In some ways, influencing has helped her showcase her real self after years of embodying different characters for the camera. Vahbiz’s social media personality looks nothing like her characters on-screen which were sometimes intense and mostly donned Indian clothes. Contrast that with her sunny, happy self posing by the pool in a swimming costume; it could not be any more different.

However, it wasn’t all so easy. There was moving to a city as cutthroat as Mumbai for the Pune girl, there were millions upon millions of auditions to get just a couple of small jobs, and even when she hit it big on TV there were the inhumane hours and timings: “Because television is a medium where you have to telecast everyday, even if you are burning the highest of fevers you have to keep working.” It wasn’t always this glitzy for Vahbiz. What sets her apart from others then and now?  “A lot of people I feel are not consistent; they give up very fast, they lose hope very fast. And I have always been more into quality than quantity,” she says.

The way she describes it, one can’t help but wonder why she even gravitated towards an industry this intimidating. She says it all started at the beginning: “From childhood I have been a clotheshorse. I love dressing up…” she says. Her Instagram is a testament to that. Her Instagram is also an ode to her strong, fit, and very real body, and that’s on purpose. “I show my responsibility by being who I am because even I’m not a skinny woman, I’m a well endowed, voluptuous woman.”

I ask how she feels as a voluptuous woman in fashion. “I don’t keep waiting for fashion designers. Most of the clothes on my insta are my own.” As an influencer of over a million followers, why does she feel like this? “I would say things have not changed drastically. Still most of the time I’ve been told ‘you size is not there’.”

If a renowned actor and influencer can’t get stylists or designers to get her the right sizes, what hope do the rest of mid-sized or plus-sized women have? “That’s why my heart goes out to other women.

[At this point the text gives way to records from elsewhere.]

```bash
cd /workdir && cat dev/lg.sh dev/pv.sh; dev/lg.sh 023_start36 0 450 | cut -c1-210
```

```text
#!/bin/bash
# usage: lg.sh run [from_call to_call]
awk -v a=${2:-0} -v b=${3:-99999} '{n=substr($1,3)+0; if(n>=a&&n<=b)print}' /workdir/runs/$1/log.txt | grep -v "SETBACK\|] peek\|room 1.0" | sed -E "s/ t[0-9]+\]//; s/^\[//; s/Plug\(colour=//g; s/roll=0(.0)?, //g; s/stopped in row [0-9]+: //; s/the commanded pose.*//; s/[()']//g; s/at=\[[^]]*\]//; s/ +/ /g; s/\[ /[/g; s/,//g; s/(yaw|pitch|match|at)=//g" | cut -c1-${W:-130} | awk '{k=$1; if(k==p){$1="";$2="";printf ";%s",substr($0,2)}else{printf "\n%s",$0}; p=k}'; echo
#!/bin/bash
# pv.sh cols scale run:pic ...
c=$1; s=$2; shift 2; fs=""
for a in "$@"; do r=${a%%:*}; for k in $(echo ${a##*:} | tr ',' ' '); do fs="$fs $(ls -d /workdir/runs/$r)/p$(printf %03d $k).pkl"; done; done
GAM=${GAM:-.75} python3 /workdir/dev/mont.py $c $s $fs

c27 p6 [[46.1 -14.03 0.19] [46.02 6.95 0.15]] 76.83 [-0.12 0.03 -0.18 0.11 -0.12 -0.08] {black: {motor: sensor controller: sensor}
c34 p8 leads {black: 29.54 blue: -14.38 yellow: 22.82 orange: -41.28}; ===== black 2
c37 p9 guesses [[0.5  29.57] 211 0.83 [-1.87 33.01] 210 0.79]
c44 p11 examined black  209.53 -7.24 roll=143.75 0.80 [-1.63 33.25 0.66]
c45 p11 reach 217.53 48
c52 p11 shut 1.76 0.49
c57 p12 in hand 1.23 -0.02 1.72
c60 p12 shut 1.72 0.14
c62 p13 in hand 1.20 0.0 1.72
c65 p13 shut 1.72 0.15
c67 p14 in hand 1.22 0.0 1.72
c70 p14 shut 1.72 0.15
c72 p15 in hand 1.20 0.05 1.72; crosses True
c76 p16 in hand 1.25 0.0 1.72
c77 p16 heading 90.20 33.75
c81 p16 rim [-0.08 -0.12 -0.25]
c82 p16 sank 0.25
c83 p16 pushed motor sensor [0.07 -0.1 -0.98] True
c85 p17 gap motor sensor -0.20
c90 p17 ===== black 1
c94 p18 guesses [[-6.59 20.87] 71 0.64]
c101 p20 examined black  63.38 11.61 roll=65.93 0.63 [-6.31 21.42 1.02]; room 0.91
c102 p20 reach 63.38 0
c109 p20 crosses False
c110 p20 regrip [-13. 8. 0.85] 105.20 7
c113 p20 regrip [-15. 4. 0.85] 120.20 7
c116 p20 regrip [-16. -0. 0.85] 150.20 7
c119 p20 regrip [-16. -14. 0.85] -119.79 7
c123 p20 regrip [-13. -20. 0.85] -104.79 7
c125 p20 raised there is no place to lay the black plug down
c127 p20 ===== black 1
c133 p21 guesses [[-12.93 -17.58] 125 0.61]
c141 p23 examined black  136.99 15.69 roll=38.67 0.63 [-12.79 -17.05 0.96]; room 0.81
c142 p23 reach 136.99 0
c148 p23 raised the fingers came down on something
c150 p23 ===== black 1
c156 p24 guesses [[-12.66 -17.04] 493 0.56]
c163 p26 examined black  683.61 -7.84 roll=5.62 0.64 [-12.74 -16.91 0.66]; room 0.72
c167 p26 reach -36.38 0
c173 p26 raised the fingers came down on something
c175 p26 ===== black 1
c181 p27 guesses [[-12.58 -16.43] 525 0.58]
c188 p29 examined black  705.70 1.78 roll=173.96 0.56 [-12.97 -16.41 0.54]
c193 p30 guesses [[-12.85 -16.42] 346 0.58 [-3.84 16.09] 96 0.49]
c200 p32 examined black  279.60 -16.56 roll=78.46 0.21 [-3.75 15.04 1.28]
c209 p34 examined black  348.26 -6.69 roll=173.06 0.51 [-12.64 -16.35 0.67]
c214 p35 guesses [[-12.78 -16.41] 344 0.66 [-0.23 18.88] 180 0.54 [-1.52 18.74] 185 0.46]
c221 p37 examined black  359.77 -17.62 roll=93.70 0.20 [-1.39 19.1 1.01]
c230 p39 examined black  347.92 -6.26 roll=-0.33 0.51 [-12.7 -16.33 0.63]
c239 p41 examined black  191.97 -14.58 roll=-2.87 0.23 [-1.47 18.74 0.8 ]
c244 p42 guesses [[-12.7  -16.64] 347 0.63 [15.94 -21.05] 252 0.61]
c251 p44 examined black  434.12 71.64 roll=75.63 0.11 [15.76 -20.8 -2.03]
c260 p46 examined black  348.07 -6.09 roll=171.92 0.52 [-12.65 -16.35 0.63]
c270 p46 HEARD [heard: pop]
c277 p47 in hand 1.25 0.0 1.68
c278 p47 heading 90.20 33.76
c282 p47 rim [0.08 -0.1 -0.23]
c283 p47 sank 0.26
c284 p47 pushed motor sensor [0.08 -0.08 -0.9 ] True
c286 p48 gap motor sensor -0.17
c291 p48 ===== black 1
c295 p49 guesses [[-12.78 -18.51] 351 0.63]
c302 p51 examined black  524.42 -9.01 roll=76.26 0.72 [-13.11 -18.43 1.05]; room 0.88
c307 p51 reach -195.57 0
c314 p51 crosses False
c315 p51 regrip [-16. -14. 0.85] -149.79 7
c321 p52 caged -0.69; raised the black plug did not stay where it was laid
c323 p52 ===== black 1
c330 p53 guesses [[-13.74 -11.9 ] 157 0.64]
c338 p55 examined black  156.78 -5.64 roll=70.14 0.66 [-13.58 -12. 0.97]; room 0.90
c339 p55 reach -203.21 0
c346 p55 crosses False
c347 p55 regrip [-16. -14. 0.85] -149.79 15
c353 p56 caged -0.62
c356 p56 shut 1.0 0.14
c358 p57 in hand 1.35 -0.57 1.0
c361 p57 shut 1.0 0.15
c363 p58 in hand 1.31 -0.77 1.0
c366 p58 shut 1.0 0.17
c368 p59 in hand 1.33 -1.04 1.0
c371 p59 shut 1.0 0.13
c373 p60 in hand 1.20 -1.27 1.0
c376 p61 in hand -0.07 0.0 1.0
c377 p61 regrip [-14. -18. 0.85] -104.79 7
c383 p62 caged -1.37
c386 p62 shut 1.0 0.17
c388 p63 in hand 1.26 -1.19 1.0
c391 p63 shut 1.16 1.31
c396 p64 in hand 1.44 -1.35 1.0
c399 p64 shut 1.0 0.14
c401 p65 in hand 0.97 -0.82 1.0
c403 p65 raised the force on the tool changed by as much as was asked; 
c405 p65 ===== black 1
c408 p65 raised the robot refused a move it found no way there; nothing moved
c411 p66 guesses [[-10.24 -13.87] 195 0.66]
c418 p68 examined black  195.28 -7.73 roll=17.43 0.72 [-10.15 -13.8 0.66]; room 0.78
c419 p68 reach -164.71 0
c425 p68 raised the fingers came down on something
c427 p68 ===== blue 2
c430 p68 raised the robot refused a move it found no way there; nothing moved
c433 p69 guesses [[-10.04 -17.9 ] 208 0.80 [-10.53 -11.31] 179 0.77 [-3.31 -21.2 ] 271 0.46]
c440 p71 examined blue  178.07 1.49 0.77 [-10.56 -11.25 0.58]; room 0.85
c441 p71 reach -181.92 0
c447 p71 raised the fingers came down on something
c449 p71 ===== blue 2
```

Many people are genetically on the heavier side or they cannot lose weight, I am also a hypothryroid patient. What about them? Are they just not going to get clothes?”

Vahbiz isn’t afraid to be associated with not being size zero. She embraces it with full joy in typical Vahbiz style. “Okay I’ve seen my older pictures, yes I was very thin and had a very athletic body,” she reminisces, “but I realized that I’m loving myself even now. My face has become cuter, I’m enjoying this look. I’m actually happy the way I am but society tries to break me down.

What about other women who society is trying to break down? She gives them the same advice that she gives herself, “do not allow anyone to break you.” She urges women to work on their mental health first and foremost— a refreshingly real piece of advice. Vahbiz considers mental health the building blocks upon which you place the blocks of eating well, and exercising. 

The intensity and vigor with which Vahbiz talks about body positivity and her fans is endearing, but it’s also protective… protective of embracing who you are and protective of the joy of living. “I belong to an industry that is about looks. It took me a long time to realize, but I came to a point in my life where I said ‘I am not going to conform to anyone now’.”